Tuesday, April 07, 2009

San Francisco. Friday: Recapturing My Lost Youth

I am a few days behind with my California adventures: most of the places in which I stay do not have Wi-Fi or Blackberry coverage, which means I am playing catch up with writing & posting most days.

So, San Francisco. Friday.
I first visited the city when I was nineteen with my best friend Caz. We landed from Hawaii on the last leg of our round the world GAP year trip, and spent several days here before embarking on a Greyhound odyssey which would see us finally end up in New York before flying home. I remember a little of that stay: vintage shopping in the Haight & buying a Technicolor striped top that I wore with black cycling shorts and which made me look like an angry wasp on acid (but which I thought the absolute dernier cri), the obligatory walk over the Golden Gate Bridge and a particularly grotty hostel somewhere Downtown.

I came back again a few years later in 1994 for an extended summer under the auspices of BUNAC, who arranged a J-1 working visa for me. I got my first bylines writing about the San Francisco music scene on a long since defunct arts newspaper, & maitre d’ed extremely badly at Ariana, a very upmarket fine dining restaurant which promptly folded owing me all my wages. It probably didn’t help that the barman slipped me a shot of tequila every time I walked back from seating guests. I loved it here so much that I considered sacking my final year of university and staying here permanently.

My father talked sense into me, and I returned to England. Fifteen years later, I’m back in San Francisco again and, within eight hours of my arrival on Friday afternoon, I find myself rapidly cycling back through the years at a warehouse party on Potrero Hill. From the sheets of cardboard gaffer taped over the concrete floors and the slightly ropey visuals projected on the walls, to the thump thump of the techno and the slightly glazed look on the shuffling dancers’ faces I might as well be in 1994 again.

Four cocktails to the good, I bounce straight onto the dance floor with unabashed glee. And then burst into tears. It just all feels so heartbreakingly, unbearably nostalgic. Every time I look around the room I expect to see the faces of all my friends, not just those I hung out with here in San Francisco fifteen years ago, but all my beloved English friends, with whom I have danced at parties, raves, weddings and festivals, in clubs, squats, fields, warehouses, forest clearings, beaches and hangars from Newcastle and Leeds to Berlin and Barcelona. I realise those days are long, long behind me. Fortunately my swishing hair hides my face as I continue to dance and to cry.

Then I find myself kissing D$, one of L’s rather good-looking male friends and am cheered up immensely.

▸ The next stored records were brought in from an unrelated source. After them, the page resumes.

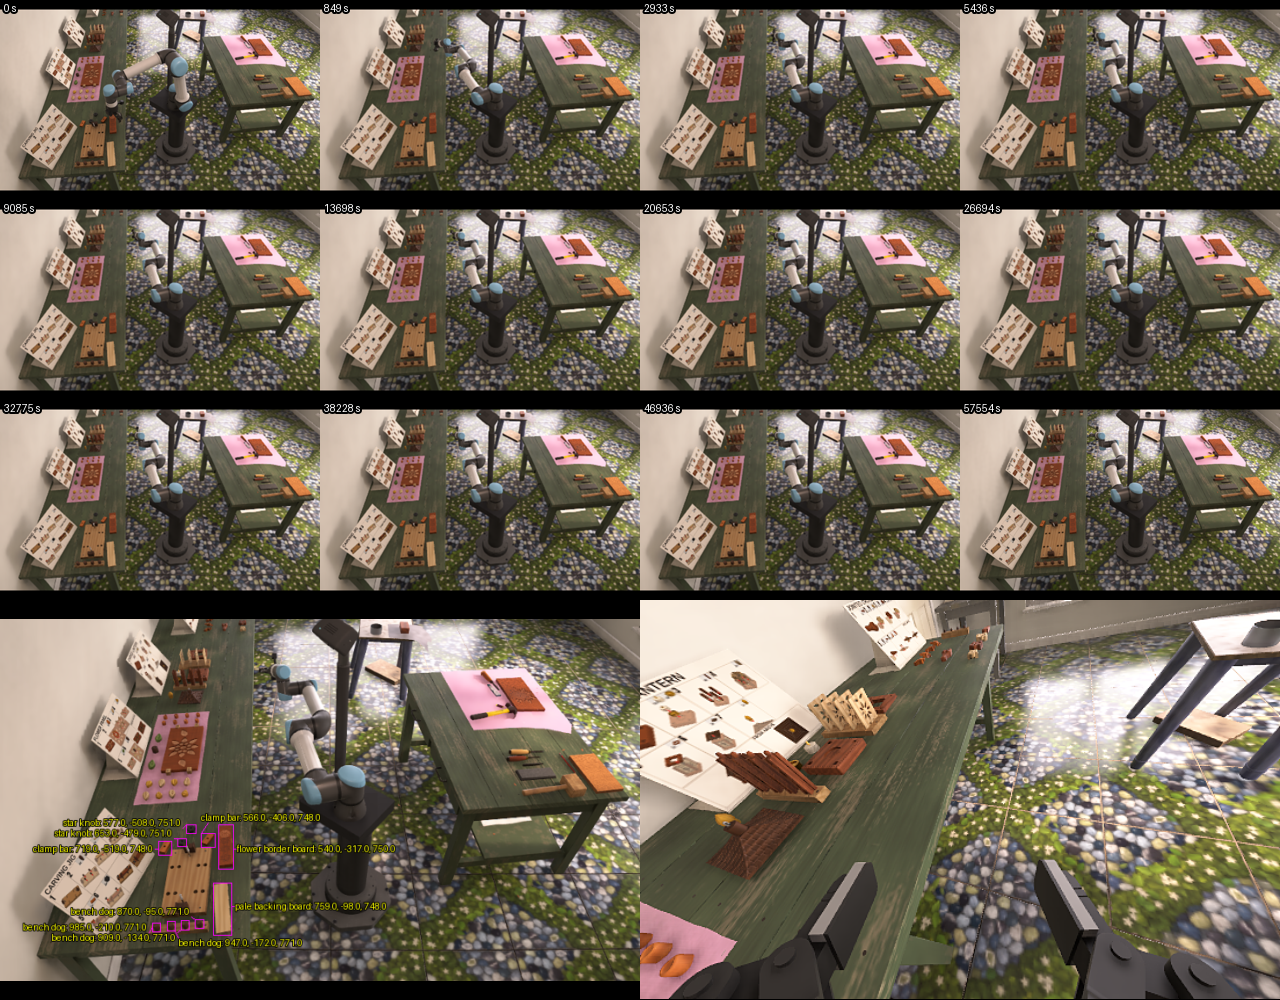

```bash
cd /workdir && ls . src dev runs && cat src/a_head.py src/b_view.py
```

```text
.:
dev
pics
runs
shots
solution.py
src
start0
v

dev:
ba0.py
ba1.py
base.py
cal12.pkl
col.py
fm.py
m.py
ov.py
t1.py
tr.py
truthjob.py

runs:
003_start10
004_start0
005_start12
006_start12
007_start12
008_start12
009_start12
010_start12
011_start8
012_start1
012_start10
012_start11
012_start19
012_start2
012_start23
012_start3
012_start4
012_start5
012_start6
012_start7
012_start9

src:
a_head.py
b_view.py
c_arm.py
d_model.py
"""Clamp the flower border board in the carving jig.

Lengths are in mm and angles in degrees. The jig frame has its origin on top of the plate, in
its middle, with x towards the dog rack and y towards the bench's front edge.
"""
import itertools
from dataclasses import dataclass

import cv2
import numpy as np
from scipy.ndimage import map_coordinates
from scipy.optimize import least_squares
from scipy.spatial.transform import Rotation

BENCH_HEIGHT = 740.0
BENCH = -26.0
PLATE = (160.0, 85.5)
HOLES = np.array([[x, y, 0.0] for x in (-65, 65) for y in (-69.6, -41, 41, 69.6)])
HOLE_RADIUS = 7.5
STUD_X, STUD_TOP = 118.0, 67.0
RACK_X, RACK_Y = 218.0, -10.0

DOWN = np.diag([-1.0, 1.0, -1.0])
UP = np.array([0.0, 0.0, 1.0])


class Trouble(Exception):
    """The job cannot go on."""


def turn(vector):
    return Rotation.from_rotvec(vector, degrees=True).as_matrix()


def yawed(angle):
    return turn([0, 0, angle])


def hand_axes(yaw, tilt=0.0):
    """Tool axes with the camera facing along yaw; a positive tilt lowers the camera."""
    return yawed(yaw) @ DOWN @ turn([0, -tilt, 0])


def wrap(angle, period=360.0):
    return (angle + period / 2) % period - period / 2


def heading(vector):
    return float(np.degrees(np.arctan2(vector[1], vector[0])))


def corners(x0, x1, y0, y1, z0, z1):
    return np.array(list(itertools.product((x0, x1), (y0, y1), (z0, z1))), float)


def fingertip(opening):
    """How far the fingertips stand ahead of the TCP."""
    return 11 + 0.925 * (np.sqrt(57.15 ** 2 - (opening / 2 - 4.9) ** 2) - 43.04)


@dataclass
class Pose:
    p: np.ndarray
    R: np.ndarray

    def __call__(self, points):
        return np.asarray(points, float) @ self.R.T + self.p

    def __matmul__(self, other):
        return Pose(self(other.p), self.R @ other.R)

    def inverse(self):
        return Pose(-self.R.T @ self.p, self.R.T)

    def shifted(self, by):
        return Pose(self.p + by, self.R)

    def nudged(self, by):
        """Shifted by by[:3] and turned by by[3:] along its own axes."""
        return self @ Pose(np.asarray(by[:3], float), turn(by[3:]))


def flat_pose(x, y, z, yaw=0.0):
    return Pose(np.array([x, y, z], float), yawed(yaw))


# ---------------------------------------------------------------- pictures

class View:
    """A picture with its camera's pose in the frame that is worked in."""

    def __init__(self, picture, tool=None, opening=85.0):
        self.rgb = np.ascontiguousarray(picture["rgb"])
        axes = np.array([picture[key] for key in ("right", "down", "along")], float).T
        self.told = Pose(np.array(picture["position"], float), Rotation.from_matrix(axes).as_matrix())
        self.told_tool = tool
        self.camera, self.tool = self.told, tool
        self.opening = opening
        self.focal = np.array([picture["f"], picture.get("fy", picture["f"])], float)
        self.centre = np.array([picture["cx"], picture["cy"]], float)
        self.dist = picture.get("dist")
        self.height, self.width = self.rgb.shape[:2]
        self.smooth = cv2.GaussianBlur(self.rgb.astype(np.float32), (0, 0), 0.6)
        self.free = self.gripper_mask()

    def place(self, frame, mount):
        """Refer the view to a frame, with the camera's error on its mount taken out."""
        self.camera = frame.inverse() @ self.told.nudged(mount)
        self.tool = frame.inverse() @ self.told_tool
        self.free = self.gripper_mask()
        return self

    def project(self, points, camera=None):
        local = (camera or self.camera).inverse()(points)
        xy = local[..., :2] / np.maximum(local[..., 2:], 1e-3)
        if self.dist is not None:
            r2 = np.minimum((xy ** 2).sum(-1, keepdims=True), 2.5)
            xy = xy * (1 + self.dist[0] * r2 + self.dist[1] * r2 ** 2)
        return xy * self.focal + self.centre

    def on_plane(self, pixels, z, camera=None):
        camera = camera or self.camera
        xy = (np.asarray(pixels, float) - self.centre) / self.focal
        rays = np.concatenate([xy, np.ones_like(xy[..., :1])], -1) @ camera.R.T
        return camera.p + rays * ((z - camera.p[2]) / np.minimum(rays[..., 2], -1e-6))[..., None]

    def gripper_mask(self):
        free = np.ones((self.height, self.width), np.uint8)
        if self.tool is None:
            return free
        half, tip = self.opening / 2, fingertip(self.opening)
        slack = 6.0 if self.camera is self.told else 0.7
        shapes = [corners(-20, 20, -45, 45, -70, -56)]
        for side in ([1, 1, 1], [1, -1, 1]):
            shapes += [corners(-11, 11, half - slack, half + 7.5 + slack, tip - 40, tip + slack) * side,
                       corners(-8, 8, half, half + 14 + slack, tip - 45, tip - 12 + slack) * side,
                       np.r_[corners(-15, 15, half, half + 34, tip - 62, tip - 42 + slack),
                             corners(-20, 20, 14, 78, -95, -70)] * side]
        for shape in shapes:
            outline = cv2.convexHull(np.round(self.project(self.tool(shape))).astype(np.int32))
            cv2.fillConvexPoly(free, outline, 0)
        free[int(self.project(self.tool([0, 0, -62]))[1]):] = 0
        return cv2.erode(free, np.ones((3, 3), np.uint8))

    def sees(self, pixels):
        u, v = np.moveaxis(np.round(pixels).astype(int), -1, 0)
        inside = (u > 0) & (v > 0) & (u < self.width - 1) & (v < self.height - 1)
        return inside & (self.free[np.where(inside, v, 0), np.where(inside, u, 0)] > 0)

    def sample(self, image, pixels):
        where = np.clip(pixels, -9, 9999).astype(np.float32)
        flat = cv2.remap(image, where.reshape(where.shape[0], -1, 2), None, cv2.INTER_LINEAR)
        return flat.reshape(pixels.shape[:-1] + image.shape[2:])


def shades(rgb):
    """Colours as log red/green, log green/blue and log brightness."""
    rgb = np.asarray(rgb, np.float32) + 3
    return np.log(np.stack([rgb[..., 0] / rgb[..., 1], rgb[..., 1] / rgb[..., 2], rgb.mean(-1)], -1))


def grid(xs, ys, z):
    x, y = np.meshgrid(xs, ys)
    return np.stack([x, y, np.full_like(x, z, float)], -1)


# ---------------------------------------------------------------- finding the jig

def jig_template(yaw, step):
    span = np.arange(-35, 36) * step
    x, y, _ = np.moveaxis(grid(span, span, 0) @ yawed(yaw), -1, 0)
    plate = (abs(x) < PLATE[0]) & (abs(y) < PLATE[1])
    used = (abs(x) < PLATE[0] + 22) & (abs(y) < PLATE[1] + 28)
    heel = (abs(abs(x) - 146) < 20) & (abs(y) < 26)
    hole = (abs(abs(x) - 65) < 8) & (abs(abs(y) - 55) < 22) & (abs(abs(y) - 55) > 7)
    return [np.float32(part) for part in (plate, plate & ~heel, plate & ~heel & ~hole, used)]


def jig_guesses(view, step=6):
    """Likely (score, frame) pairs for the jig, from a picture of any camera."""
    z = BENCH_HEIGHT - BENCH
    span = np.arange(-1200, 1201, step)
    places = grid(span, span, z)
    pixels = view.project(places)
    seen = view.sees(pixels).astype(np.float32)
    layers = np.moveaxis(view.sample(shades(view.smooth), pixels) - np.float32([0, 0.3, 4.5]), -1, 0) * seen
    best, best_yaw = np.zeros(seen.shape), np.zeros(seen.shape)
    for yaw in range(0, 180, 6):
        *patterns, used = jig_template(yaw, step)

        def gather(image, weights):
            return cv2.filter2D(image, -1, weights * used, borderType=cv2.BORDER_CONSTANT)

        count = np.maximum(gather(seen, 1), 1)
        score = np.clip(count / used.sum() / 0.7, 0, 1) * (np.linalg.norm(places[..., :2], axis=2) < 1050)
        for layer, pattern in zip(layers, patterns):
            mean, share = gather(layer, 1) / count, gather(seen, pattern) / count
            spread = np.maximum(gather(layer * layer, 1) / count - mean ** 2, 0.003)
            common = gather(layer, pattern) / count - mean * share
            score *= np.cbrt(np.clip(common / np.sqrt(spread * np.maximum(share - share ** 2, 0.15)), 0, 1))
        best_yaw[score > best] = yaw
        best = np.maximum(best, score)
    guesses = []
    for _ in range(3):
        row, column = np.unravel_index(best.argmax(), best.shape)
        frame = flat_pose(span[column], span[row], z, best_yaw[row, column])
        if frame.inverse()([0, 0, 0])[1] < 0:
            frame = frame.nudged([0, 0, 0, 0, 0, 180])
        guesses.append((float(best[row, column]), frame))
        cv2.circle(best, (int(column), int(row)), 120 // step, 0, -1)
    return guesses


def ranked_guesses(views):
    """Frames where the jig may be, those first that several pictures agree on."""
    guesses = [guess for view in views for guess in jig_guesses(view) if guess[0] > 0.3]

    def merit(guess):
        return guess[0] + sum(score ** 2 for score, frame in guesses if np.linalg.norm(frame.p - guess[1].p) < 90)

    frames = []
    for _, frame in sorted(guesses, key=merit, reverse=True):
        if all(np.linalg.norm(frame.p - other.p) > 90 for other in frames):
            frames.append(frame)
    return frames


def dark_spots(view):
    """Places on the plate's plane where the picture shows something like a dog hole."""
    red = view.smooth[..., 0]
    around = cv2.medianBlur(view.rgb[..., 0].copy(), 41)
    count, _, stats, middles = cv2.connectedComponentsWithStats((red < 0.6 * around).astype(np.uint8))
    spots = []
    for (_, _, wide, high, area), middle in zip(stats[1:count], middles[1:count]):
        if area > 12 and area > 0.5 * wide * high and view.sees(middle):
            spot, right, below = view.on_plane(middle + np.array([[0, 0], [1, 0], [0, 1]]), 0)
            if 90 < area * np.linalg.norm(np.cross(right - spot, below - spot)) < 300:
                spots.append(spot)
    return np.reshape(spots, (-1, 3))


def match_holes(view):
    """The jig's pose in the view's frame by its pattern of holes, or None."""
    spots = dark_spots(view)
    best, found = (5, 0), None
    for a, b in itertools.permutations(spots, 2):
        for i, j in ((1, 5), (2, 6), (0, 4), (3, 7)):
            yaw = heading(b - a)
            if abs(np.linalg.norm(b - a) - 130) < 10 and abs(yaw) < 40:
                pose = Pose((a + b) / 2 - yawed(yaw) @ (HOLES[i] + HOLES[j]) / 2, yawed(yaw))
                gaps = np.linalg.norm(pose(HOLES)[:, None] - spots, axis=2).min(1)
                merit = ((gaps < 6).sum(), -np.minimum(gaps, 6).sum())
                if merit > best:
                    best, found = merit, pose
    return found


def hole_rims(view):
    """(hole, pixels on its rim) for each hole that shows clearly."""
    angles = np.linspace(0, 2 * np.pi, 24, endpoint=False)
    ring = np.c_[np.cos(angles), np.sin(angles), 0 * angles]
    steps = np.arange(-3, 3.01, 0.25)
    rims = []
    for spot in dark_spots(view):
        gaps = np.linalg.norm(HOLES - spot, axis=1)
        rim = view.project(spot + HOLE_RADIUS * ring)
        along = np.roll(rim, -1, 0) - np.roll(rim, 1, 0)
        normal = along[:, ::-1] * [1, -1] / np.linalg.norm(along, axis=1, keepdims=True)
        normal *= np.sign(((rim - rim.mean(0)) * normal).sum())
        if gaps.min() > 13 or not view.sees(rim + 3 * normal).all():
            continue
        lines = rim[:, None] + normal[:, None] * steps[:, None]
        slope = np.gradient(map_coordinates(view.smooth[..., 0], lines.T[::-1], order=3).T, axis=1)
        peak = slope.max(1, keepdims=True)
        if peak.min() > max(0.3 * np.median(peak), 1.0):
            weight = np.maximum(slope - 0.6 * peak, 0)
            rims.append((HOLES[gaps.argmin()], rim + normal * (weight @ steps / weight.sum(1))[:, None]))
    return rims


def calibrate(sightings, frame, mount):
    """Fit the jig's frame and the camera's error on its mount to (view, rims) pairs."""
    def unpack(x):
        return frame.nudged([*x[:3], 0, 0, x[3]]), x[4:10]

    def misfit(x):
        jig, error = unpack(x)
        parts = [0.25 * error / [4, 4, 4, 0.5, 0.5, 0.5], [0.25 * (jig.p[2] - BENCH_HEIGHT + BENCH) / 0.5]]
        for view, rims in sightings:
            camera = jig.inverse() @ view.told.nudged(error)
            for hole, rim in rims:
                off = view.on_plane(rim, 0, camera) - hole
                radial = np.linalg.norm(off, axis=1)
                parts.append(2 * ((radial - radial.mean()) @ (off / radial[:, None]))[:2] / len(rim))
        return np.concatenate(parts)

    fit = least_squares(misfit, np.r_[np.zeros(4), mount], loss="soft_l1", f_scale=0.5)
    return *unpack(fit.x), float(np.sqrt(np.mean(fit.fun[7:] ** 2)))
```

I do not feel very well the next day. At all. It becomes abundantly clear that the main difference between me in 1994 and me in 2009 is a lack of party stamina. My legs ache from toe to thigh from dancing in platform wedges on a concrete floor, rather in than the Ellesse trainers which were standard party gear back in the day, and just four or five drinks is enough to have induced a whole tribe of pixie blacksmiths to have taken up residence in my cranium.